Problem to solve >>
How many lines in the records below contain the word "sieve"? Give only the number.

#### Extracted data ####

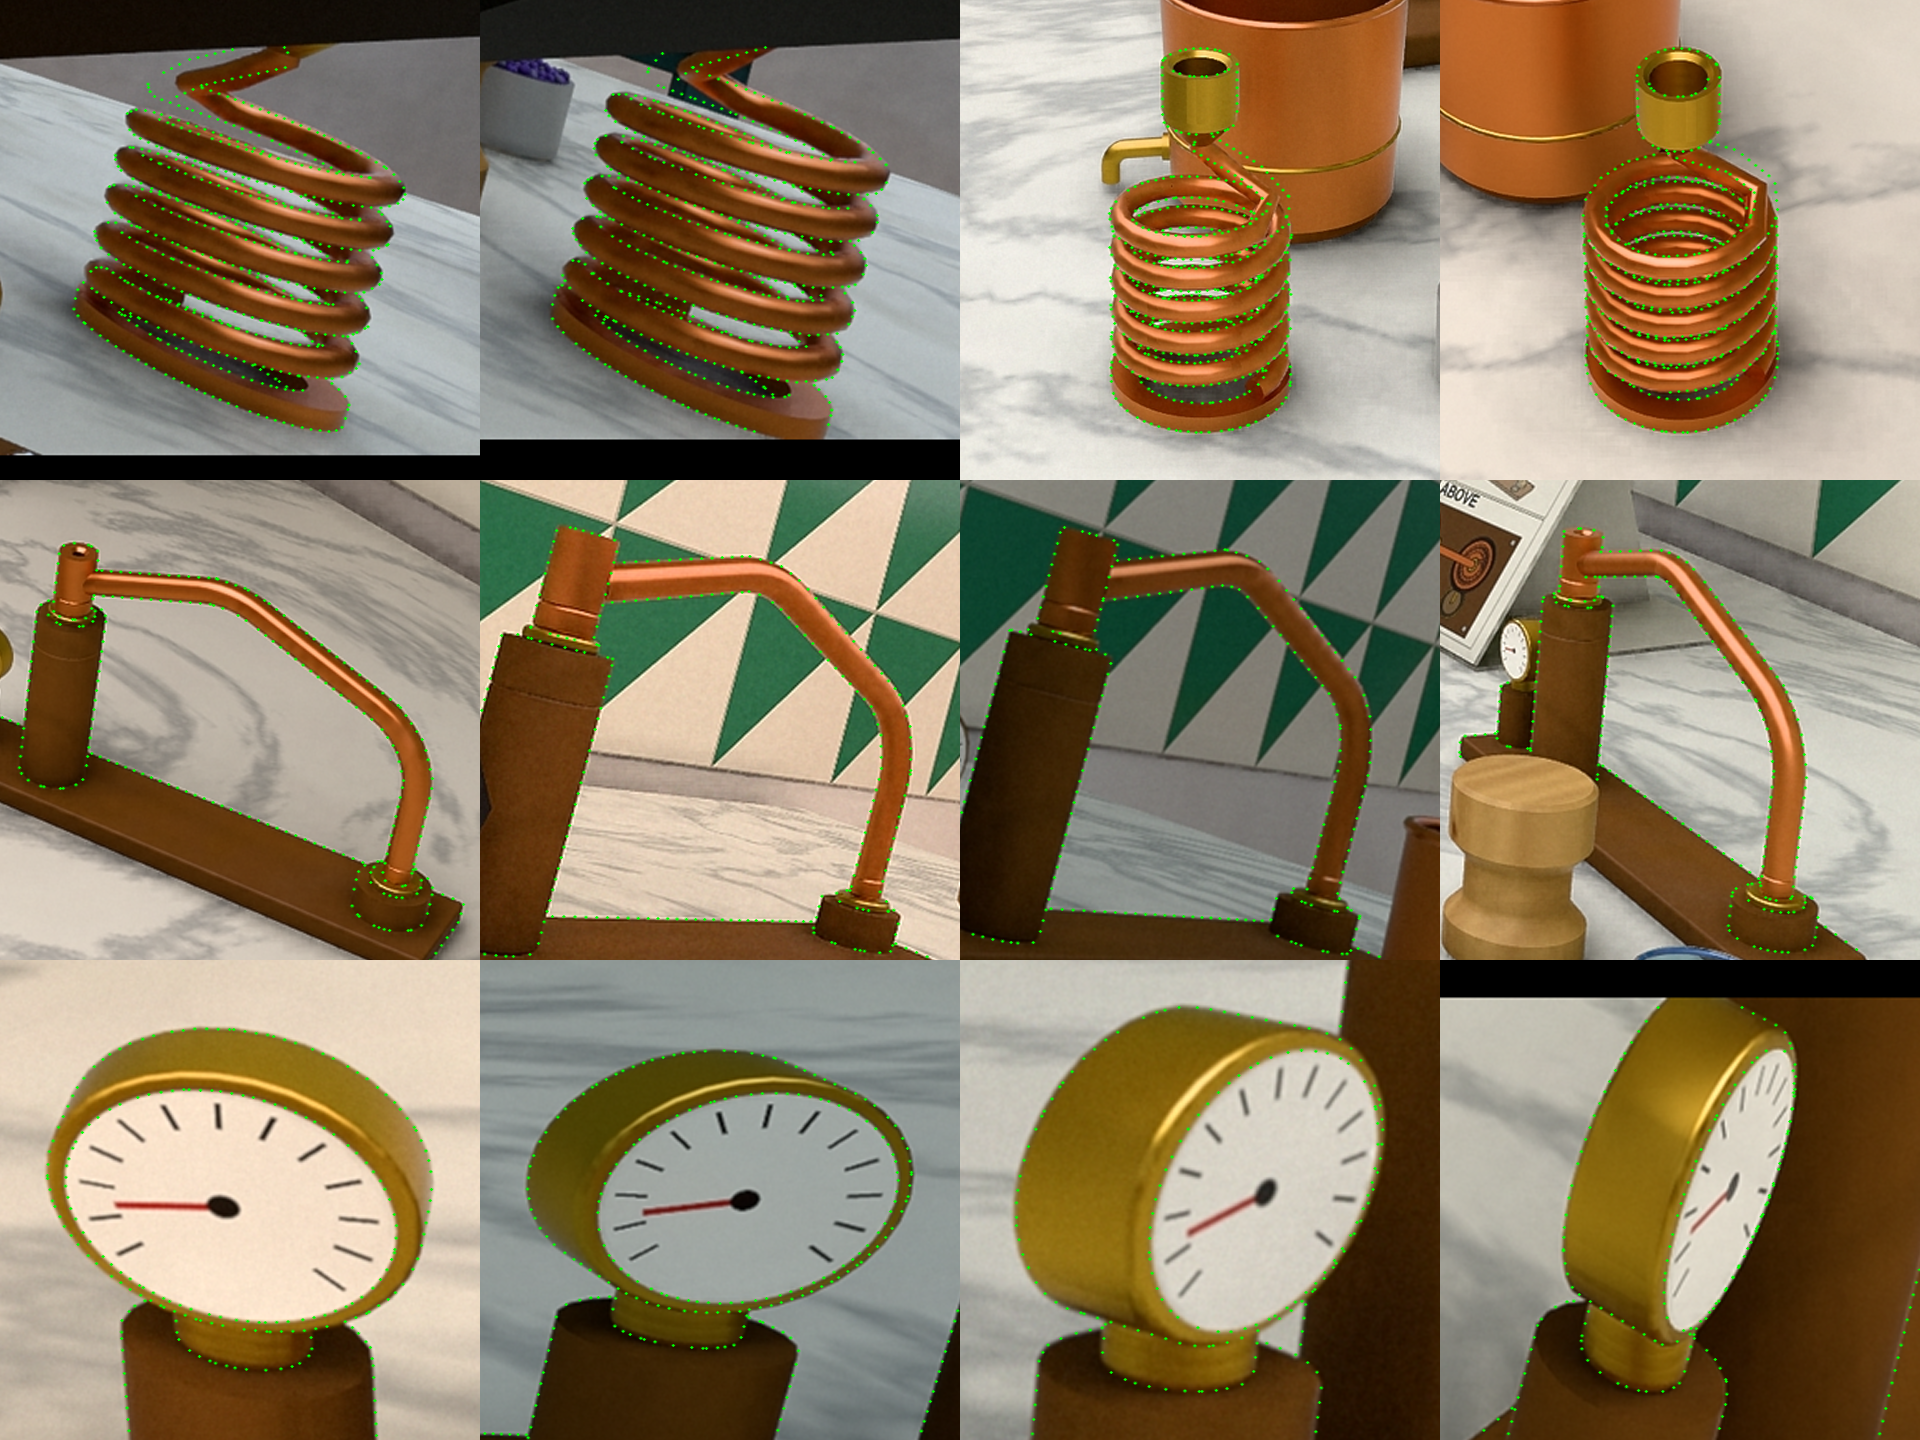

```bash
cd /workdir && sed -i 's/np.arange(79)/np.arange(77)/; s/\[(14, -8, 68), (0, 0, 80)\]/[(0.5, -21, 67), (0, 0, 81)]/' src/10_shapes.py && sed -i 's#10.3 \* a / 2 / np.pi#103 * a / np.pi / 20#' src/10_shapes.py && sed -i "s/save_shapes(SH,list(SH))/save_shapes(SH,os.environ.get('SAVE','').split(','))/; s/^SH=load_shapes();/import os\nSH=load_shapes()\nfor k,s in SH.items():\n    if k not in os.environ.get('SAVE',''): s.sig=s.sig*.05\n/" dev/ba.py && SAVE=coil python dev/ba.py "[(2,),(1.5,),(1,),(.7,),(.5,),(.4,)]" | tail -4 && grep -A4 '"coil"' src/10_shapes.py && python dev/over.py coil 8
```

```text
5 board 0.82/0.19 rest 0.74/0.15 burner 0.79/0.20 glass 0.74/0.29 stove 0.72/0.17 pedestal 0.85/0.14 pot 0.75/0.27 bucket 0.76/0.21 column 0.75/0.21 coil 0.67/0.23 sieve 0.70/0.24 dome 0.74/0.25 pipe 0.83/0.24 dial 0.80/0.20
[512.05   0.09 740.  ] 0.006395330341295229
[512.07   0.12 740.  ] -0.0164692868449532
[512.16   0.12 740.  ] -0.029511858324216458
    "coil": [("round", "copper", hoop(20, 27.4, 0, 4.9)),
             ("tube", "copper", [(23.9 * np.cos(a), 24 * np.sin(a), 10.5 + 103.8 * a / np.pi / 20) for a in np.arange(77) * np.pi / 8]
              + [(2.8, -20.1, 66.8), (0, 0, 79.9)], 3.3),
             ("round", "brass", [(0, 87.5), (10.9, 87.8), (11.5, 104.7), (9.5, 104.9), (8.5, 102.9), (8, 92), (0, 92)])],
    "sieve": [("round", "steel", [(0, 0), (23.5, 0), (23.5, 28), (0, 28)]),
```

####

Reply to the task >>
2